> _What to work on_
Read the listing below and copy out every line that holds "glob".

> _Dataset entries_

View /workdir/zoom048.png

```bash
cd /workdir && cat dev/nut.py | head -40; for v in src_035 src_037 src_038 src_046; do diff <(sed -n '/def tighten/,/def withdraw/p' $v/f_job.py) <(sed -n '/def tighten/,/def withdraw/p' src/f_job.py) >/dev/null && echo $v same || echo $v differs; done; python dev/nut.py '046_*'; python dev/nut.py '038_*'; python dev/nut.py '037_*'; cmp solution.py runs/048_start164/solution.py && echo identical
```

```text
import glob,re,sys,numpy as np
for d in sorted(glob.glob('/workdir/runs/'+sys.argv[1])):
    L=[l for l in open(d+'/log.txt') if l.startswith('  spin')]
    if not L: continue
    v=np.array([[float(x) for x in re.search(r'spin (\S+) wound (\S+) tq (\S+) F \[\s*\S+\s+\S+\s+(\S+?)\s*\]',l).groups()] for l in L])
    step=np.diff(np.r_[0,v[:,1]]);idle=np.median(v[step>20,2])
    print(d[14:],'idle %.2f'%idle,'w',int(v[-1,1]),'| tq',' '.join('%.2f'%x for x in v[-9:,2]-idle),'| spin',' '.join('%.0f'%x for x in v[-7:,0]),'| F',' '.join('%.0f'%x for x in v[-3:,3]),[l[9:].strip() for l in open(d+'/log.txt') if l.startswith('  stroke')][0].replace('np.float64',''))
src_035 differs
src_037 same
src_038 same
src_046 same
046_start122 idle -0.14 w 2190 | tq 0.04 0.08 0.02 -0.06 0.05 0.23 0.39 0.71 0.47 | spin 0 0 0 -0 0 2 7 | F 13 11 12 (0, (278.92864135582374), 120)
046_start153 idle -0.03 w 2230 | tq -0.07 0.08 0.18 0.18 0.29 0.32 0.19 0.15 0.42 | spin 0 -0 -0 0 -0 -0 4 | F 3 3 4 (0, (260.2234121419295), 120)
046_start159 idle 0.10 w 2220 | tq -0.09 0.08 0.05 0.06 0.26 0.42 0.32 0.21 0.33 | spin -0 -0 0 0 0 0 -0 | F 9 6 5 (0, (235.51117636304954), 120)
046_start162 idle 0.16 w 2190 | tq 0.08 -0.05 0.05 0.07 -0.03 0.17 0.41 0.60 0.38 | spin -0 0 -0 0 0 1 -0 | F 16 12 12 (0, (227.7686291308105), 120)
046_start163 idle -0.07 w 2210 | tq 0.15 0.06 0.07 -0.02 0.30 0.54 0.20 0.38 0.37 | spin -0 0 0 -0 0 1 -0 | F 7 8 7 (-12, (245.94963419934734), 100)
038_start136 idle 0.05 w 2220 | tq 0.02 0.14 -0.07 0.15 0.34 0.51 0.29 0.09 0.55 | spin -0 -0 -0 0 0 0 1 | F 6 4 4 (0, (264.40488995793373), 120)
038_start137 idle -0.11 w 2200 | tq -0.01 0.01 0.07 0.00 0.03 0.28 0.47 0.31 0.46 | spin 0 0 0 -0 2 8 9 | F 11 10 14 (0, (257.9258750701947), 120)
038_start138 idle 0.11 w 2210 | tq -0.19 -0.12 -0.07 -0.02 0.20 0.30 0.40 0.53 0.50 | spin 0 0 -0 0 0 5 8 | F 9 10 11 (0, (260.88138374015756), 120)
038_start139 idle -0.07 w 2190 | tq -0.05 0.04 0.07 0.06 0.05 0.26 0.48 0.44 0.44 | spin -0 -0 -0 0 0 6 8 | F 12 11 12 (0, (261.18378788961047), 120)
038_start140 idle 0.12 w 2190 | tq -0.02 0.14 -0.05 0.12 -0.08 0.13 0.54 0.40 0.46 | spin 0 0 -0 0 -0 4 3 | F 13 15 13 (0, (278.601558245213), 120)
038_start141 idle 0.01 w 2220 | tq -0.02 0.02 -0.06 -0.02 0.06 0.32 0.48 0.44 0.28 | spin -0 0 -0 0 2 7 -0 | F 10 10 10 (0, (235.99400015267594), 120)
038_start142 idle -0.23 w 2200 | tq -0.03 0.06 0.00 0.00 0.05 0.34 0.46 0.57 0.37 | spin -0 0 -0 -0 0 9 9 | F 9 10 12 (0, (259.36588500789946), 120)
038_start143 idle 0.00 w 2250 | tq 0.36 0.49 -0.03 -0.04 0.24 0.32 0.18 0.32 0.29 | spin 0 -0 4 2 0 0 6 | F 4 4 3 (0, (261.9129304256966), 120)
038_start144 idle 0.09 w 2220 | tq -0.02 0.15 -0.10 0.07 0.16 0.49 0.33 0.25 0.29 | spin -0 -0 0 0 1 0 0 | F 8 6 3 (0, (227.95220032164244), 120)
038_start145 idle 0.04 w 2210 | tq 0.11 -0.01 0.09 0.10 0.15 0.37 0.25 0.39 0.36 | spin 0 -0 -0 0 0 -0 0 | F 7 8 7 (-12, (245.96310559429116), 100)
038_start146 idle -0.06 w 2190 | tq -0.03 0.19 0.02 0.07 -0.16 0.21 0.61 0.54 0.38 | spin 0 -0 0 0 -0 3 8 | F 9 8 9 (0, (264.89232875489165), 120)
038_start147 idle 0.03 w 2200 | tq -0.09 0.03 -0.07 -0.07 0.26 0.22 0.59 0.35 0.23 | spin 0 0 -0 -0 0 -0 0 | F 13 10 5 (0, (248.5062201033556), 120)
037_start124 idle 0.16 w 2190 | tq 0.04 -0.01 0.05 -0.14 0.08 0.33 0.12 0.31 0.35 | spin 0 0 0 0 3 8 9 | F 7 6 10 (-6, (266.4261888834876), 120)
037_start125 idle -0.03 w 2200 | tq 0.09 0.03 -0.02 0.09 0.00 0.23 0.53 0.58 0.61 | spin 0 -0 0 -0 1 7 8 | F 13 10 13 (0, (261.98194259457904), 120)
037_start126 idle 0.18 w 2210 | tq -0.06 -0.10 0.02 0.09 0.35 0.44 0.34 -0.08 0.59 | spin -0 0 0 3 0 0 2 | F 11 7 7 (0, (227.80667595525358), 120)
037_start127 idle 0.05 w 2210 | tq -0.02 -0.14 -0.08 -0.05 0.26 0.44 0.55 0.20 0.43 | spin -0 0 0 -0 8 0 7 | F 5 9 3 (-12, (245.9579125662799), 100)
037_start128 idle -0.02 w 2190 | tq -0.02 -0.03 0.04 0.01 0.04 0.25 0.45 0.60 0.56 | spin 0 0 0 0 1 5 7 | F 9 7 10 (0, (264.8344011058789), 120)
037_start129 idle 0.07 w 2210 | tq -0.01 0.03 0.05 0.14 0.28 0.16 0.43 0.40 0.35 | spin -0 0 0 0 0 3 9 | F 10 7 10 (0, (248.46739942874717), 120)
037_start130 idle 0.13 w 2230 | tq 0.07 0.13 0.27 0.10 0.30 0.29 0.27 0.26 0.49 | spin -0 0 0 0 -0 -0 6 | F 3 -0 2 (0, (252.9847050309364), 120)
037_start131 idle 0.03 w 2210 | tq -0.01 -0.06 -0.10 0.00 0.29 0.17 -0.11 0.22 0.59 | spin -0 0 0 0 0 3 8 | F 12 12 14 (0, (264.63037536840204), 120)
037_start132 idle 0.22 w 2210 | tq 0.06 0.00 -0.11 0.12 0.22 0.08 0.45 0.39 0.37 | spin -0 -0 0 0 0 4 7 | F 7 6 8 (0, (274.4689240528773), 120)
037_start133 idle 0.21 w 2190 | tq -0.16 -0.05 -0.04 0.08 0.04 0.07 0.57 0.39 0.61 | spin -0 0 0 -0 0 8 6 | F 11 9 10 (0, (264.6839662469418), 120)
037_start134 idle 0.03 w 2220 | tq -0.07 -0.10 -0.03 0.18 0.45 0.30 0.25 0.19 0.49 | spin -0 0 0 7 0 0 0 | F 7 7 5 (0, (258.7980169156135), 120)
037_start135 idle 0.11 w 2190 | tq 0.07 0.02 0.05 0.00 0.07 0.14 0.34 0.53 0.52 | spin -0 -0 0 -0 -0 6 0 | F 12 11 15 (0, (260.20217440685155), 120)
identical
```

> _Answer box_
import glob,re,sys,numpy as np
for d in sorted(glob.glob('/workdir/runs/'+sys.argv[1])):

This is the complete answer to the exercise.